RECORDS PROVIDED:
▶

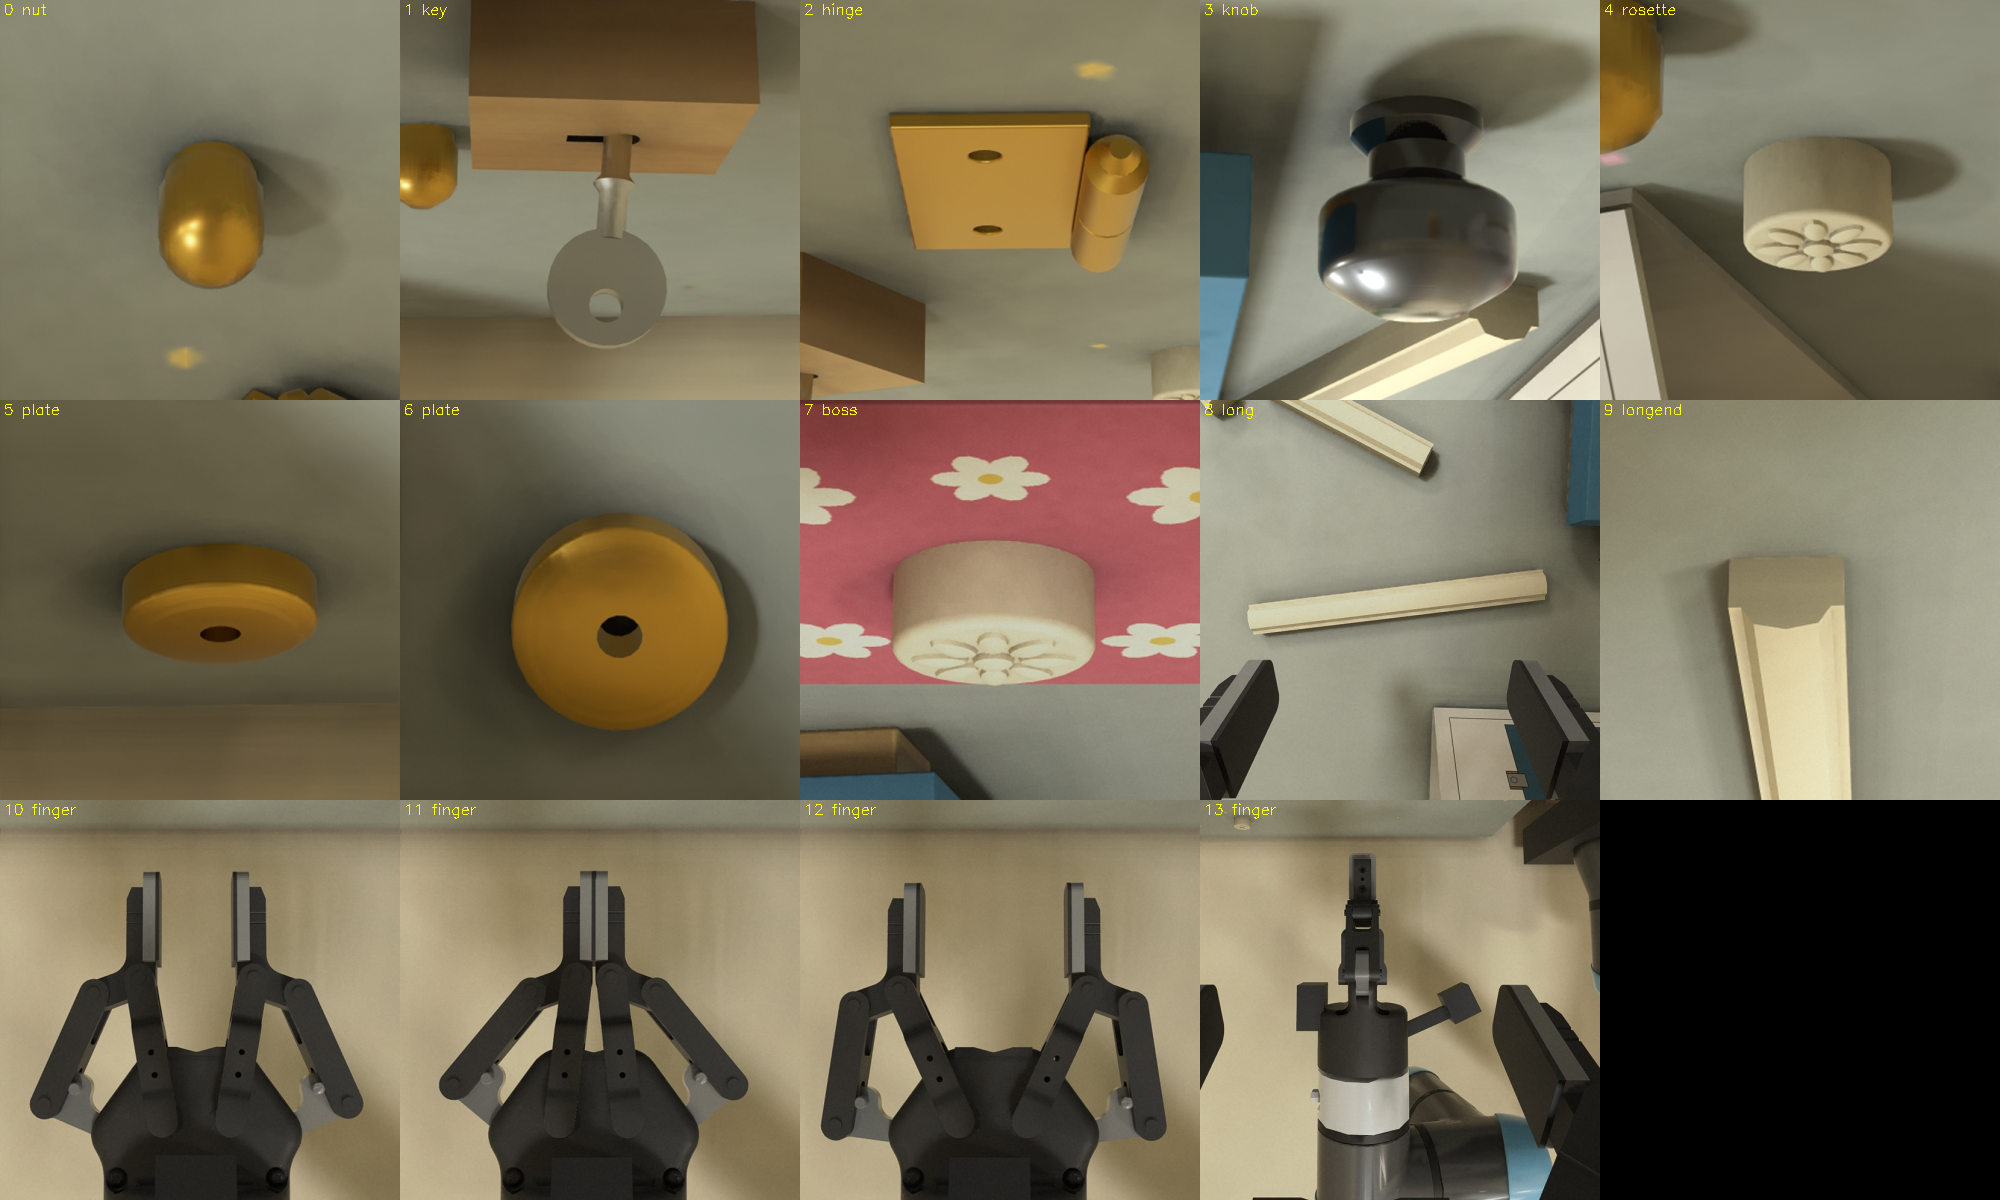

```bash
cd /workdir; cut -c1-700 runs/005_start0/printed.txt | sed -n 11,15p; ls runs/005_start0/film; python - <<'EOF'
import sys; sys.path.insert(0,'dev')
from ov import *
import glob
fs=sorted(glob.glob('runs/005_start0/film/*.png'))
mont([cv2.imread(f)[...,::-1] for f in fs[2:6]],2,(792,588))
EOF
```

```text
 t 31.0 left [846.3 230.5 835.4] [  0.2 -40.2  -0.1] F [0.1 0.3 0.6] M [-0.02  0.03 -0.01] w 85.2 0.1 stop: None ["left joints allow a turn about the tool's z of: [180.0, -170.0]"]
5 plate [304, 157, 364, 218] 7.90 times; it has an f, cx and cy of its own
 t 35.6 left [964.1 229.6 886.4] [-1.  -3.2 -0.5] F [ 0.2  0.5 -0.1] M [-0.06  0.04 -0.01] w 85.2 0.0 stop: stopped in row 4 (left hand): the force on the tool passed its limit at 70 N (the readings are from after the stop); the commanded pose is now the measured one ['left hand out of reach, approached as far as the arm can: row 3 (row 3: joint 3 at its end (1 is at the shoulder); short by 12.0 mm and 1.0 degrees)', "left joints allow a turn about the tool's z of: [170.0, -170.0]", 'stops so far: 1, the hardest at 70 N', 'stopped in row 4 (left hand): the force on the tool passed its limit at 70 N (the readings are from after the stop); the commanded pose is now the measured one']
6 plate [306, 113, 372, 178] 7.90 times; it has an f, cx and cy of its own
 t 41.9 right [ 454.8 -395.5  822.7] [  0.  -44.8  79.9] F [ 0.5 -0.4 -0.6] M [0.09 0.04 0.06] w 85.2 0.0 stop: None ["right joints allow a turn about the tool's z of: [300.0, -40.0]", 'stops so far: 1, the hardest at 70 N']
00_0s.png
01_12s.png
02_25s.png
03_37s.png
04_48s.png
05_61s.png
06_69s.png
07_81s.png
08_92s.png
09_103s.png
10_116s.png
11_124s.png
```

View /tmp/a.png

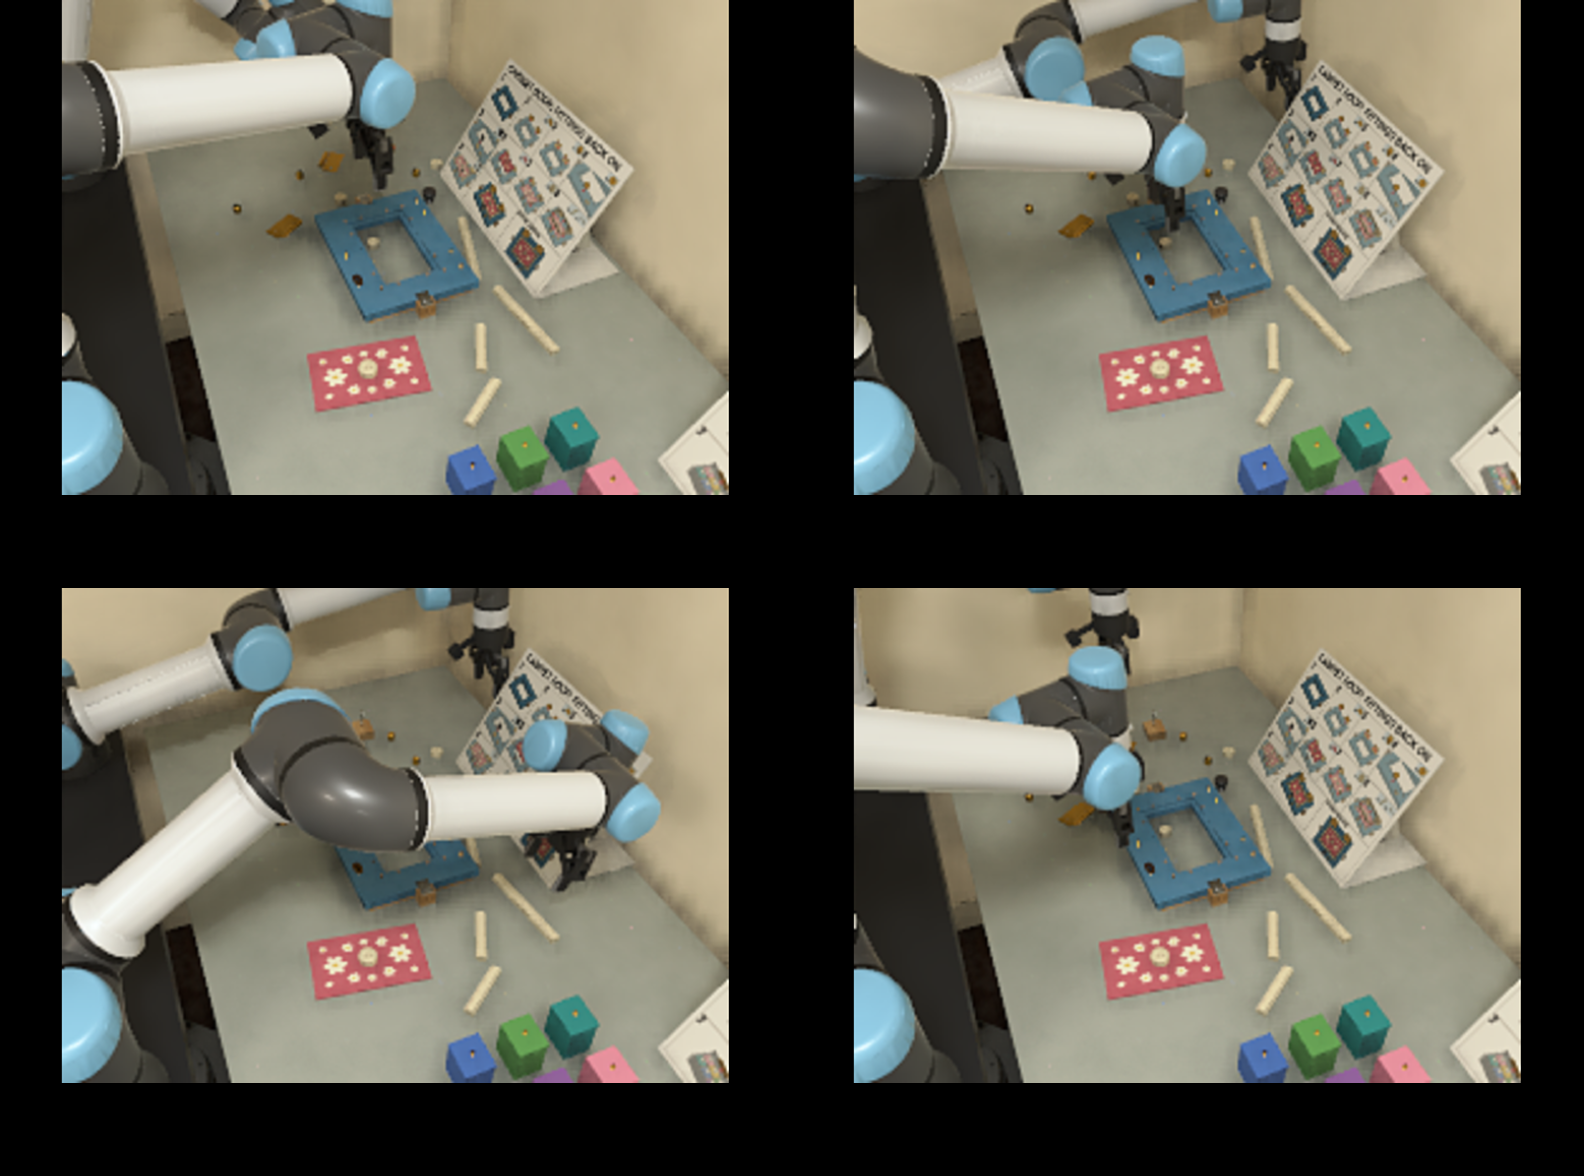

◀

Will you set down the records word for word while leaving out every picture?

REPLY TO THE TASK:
```bash
cd /workdir; cut -c1-700 runs/005_start0/printed.txt | sed -n 11,15p; ls runs/005_start0/film; python - <<'EOF'
import sys; sys.path.insert(0,'dev')
from ov import *
import glob
fs=sorted(glob.glob('runs/005_start0/film/*.png'))
mont([cv2.imread(f)[...,::-1] for f in fs[2:6]],2,(792,588))
EOF
```

```text
 t 31.0 left [846.3 230.5 835.4] [  0.2 -40.2  -0.1] F [0.1 0.3 0.6] M [-0.02  0.03 -0.01] w 85.2 0.1 stop: None ["left joints allow a turn about the tool's z of: [180.0, -170.0]"]
5 plate [304, 157, 364, 218] 7.90 times; it has an f, cx and cy of its own
 t 35.6 left [964.1 229.6 886.4] [-1.  -3.2 -0.5] F [ 0.2  0.5 -0.1] M [-0.06  0.04 -0.01] w 85.2 0.0 stop: stopped in row 4 (left hand): the force on the tool passed its limit at 70 N (the readings are from after the stop); the commanded pose is now the measured one ['left hand out of reach, approached as far as the arm can: row 3 (row 3: joint 3 at its end (1 is at the shoulder); short by 12.0 mm and 1.0 degrees)', "left joints allow a turn about the tool's z of: [170.0, -170.0]", 'stops so far: 1, the hardest at 70 N', 'stopped in row 4 (left hand): the force on the tool passed its limit at 70 N (the readings are from after the stop); the commanded pose is now the measured one']
6 plate [306, 113, 372, 178] 7.90 times; it has an f, cx and cy of its own
 t 41.9 right [ 454.8 -395.5  822.7] [  0.  -44.8  79.9] F [ 0.5 -0.4 -0.6] M [0.09 0.04 0.06] w 85.2 0.0 stop: None ["right joints allow a turn about the tool's z of: [300.0, -40.0]", 'stops so far: 1, the hardest at 70 N']
00_0s.png
01_12s.png
02_25s.png
03_37s.png
04_48s.png
05_61s.png
06_69s.png
07_81s.png
08_92s.png
09_103s.png
10_116s.png
11_124s.png
```

View /tmp/a.png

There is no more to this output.